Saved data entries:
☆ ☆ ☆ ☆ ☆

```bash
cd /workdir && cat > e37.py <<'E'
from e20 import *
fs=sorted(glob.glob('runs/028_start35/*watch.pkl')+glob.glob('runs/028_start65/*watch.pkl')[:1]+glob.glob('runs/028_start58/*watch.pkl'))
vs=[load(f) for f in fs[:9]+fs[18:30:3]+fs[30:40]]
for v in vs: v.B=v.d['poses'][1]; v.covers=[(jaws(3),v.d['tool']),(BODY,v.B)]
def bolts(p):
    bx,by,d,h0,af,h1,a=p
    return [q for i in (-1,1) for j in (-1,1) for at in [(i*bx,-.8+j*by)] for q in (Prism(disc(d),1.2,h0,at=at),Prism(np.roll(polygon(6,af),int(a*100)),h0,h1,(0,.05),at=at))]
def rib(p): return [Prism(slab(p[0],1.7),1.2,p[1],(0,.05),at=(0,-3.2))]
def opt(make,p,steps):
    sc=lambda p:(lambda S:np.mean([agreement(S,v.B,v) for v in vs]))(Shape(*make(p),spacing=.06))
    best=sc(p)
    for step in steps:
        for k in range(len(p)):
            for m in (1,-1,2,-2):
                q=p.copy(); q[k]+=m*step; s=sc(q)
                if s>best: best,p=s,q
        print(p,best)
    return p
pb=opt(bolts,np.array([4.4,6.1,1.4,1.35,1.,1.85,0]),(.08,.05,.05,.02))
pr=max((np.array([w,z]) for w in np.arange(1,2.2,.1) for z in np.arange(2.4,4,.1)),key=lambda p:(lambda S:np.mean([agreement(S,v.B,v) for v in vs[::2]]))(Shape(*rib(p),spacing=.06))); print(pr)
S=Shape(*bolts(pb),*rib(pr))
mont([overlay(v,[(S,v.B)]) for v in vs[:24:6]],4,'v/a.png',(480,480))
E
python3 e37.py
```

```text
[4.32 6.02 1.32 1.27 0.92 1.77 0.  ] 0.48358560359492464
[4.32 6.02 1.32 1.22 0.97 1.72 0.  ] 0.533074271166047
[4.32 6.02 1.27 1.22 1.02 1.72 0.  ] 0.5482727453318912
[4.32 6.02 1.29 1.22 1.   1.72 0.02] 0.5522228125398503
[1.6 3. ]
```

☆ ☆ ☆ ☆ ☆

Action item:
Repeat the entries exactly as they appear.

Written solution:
```bash
cd /workdir && cat > e37.py <<'E'
from e20 import *
fs=sorted(glob.glob('runs/028_start35/*watch.pkl')+glob.glob('runs/028_start65/*watch.pkl')[:1]+glob.glob('runs/028_start58/*watch.pkl'))
vs=[load(f) for f in fs[:9]+fs[18:30:3]+fs[30:40]]
for v in vs: v.B=v.d['poses'][1]; v.covers=[(jaws(3),v.d['tool']),(BODY,v.B)]
def bolts(p):
    bx,by,d,h0,af,h1,a=p
    return [q for i in (-1,1) for j in (-1,1) for at in [(i*bx,-.8+j*by)] for q in (Prism(disc(d),1.2,h0,at=at),Prism(np.roll(polygon(6,af),int(a*100)),h0,h1,(0,.05),at=at))]
def rib(p): return [Prism(slab(p[0],1.7),1.2,p[1],(0,.05),at=(0,-3.2))]
def opt(make,p,steps):
    sc=lambda p:(lambda S:np.mean([agreement(S,v.B,v) for v in vs]))(Shape(*make(p),spacing=.06))
    best=sc(p)
    for step in steps:
        for k in range(len(p)):
            for m in (1,-1,2,-2):
                q=p.copy(); q[k]+=m*step; s=sc(q)
                if s>best: best,p=s,q
        print(p,best)
    return p
pb=opt(bolts,np.array([4.4,6.1,1.4,1.35,1.,1.85,0]),(.08,.05,.05,.02))
pr=max((np.array([w,z]) for w in np.arange(1,2.2,.1) for z in np.arange(2.4,4,.1)),key=lambda p:(lambda S:np.mean([agreement(S,v.B,v) for v in vs[::2]]))(Shape(*rib(p),spacing=.06))); print(pr)
S=Shape(*bolts(pb),*rib(pr))
mont([overlay(v,[(S,v.B)]) for v in vs[:24:6]],4,'v/a.png',(480,480))
E
python3 e37.py
```

```text
[4.32 6.02 1.32 1.27 0.92 1.77 0.  ] 0.48358560359492464
[4.32 6.02 1.32 1.22 0.97 1.72 0.  ] 0.533074271166047
[4.32 6.02 1.27 1.22 1.02 1.72 0.  ] 0.5482727453318912
[4.32 6.02 1.29 1.22 1.   1.72 0.02] 0.5522228125398503
[1.6 3. ]
```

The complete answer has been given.